Ders: AK Parti
Konu: Sessiz Devrim
Konuşanlar: Kayhan Türkmenoğlu, Abdulahat Arvas
Gelmeyenler: Burhan Kayatürk, Zahir Soğanda, İrfan Kartal…
“Bölgemizde sessiz bir devrim oluyor.”
Bunu kim söylüyor?
Geçen ay “Muradiye’de petrol bulduk!” diyerek tüm basını peşine takan, ortalığı ayağa kaldıran ama bulamadan dönen AK Parti Van Milletvekili Kayhan Türkmenoğlu.
Sessiz olmalarına itirazım yok, keşke hep sessiz olsalar…
Ama “devrim” kısmına ciddi bir itirazım var. Çünkü ortada bir devrim değil, sessiz bir çöküş var.
Cola kapağını bile törenle açan bir siyasi geleneğin —hele ki söz konusu bir devrimse— bunu sessizce yapması mümkün mü?
Geçen hafta “muhabbet fedaileriyiz” diyordunuz, bu hafta “sessiz” mi olduk?
Ne oldu? Yoksa halk mı sizinle muhabbeti kesti?..
Siz konuşmadan duramazsınız.
Ayrıştırmadan, kutuplaştırmadan yapamazsınız.
Bu sizin doğanıza ters.
Bir gün bir kurdele kesmezseniz, o gece uyuyamazsınız.
Nerede bir kurdele görseniz, hemen oraya koşarsınız.
Peki, o zaman soralım:
Bu “sessiz devrim” nerede oluyor?
Halkın iradesini yok sayarak el koyduğunuz belediyelerde mi?
Yoksulluğun giderek derinleştiği evlerde mi?
Uyuşturucu kullanım yaşının 11’e düştüğü sokaklarda mı?
İki uçağın uçmadığı Ferit Melen Havalimanı’nda mı?
20 yıldır bir türlü tamamlanamayan çevre yolunda mı?
Siz, kendi sesiniz dışında hiçbir sese kulak vermiyorsunuz.
Çıkan sesi de yargı yoluyla bastırıyorsunuz!
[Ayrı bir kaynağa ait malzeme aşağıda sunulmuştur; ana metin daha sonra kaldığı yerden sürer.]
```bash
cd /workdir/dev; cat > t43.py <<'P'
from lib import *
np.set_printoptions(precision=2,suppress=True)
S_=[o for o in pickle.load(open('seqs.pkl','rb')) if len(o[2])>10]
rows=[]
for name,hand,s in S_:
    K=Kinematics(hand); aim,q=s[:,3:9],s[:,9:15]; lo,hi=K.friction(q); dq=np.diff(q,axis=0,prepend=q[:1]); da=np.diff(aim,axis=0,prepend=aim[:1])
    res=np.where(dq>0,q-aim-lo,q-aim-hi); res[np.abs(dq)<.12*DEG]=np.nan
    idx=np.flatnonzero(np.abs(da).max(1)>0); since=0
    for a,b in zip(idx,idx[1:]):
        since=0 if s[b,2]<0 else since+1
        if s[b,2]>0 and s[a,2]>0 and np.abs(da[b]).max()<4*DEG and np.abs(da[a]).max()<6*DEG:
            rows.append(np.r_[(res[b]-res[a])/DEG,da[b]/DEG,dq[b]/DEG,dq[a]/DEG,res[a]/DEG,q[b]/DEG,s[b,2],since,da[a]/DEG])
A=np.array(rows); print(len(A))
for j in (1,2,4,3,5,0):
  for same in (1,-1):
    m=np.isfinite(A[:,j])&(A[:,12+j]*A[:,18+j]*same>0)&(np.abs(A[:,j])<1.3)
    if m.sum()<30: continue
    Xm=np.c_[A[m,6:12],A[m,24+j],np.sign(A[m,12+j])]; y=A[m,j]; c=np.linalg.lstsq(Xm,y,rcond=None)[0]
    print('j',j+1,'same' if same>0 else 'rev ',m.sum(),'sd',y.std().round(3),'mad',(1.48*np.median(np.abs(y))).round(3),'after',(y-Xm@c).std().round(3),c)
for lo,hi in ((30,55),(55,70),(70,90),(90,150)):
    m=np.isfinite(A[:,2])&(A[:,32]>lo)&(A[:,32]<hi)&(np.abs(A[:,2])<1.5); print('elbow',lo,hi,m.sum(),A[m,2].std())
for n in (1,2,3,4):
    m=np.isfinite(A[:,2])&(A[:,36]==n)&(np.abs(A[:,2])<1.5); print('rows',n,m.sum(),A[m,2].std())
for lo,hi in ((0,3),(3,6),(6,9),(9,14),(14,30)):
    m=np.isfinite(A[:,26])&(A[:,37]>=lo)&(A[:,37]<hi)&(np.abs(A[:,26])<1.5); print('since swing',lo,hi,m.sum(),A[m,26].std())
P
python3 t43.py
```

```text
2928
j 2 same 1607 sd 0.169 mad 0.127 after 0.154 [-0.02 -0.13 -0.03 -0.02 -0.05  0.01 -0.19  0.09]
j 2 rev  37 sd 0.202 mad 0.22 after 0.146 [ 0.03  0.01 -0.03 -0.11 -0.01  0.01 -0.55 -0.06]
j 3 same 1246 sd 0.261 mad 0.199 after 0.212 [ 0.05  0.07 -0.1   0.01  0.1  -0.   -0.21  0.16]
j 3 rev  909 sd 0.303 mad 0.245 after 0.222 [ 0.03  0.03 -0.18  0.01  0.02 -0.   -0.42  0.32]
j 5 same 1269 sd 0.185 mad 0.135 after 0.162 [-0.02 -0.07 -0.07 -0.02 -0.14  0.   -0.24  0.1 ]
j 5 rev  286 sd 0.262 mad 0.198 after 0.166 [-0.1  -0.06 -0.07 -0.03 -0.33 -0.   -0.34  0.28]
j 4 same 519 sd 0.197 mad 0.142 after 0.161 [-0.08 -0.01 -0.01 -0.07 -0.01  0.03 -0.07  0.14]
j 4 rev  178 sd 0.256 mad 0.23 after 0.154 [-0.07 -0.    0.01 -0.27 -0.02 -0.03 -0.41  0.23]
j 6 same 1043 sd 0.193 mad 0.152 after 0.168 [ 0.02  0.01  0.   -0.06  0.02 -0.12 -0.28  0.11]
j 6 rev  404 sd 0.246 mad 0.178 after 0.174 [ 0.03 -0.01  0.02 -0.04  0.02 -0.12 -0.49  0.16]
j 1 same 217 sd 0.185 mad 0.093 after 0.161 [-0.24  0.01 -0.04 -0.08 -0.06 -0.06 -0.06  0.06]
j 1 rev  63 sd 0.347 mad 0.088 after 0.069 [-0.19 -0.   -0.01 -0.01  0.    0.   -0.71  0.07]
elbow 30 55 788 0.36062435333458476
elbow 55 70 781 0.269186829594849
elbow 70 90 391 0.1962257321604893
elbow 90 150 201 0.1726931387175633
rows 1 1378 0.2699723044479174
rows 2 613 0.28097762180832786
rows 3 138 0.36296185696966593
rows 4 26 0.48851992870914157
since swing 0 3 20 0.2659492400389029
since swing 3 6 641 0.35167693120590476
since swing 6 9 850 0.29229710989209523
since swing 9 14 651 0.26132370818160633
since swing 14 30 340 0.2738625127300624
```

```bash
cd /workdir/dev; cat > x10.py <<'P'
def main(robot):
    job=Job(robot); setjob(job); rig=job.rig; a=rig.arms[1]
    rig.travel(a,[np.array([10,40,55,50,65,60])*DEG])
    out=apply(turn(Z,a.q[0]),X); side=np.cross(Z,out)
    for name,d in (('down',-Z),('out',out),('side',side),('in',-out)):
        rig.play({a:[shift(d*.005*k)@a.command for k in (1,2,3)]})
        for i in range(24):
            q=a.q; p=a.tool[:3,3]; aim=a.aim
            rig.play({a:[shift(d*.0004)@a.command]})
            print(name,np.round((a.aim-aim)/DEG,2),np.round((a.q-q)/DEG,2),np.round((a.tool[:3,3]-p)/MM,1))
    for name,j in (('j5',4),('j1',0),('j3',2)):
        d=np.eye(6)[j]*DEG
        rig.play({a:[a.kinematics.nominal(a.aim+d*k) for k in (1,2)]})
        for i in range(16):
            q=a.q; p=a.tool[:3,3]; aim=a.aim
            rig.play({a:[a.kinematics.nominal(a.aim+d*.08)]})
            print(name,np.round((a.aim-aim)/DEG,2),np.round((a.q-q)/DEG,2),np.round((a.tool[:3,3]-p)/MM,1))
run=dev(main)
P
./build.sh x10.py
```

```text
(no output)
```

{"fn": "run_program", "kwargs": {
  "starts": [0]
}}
AKP iktidarını kısaca özetlersek:
“Boş sofra, üzgün anne, ağlayan çocuklar,
Bire on, bire yüz ile akşama gebe...”
(Ahmed Arif’ten alıntıdır.)
Eğer bir devrim olacaksa, onu siz değil, Ahmed Arif’in şiirinde geçen anneler, çocuklar, çiftçiler yapacak.
Muhabbet yetmedi, slogan da yetmedi…
Şimdi “devrim” diyerek mi halkın dikkatini dağıtmayı planlıyorsunuz?
Ama unutmayın:
Halk bir gün gerçekten sesini yükselttiğinde,
O devrim sandıkta olacak ve devrilen de siz olacaksınız.
Kim bilir… Belki yarın. Belki yarından da yakın.
Bir Kayhan Hikâyesiyle Bitirelim:
Kayhan Türkmenoğlu, seçim çalışmaları kapsamında Van’da köyleri gezerken mikrofonu eline alır, yüksekçe bir taşın üstüne çıkar ve bağırır:
“Değerli vatandaşlar! Sessiz bir devrim yaşıyoruz! Hizmetlerimiz gözle görünmese de yürekten hissediliyor!”
Kalabalığın arasında duran yaşlı bir köylü seslenir:
“Hizmet gözle görünmüyor diyorsun; kim o hizmeti görmüş, anlatsın da biz de bilelim.”
Türkmenoğlu bozuntuya vermez, devam eder:
“Yollar yaptık, altyapı getirdik, ekonomiyi uçurduk!”
Yaşlı köylü cevap verir:
“Bizim yolumuz 30 yıllık yol. Su borusu hâlâ teneke. Ekonomi mi? Evin oğlu geçen hafta tavuk alacaktı, fiyatı görünce horoz taklidi yapıp almaktan vazgeçti!”
Türkmenoğlu der:
“Ama bu bir sessiz devrim! Belki duymuyorsunuz ama hissediyorsunuzdur!”
Köylü derin bir iç çeker:
“Devrim olsaydı çoktan görülürdü. Sizin sözünü ettiğiniz devrimin fısıltısı bile duyulmadı.
O yüzden biz buna devrim değil, reklam deriz.”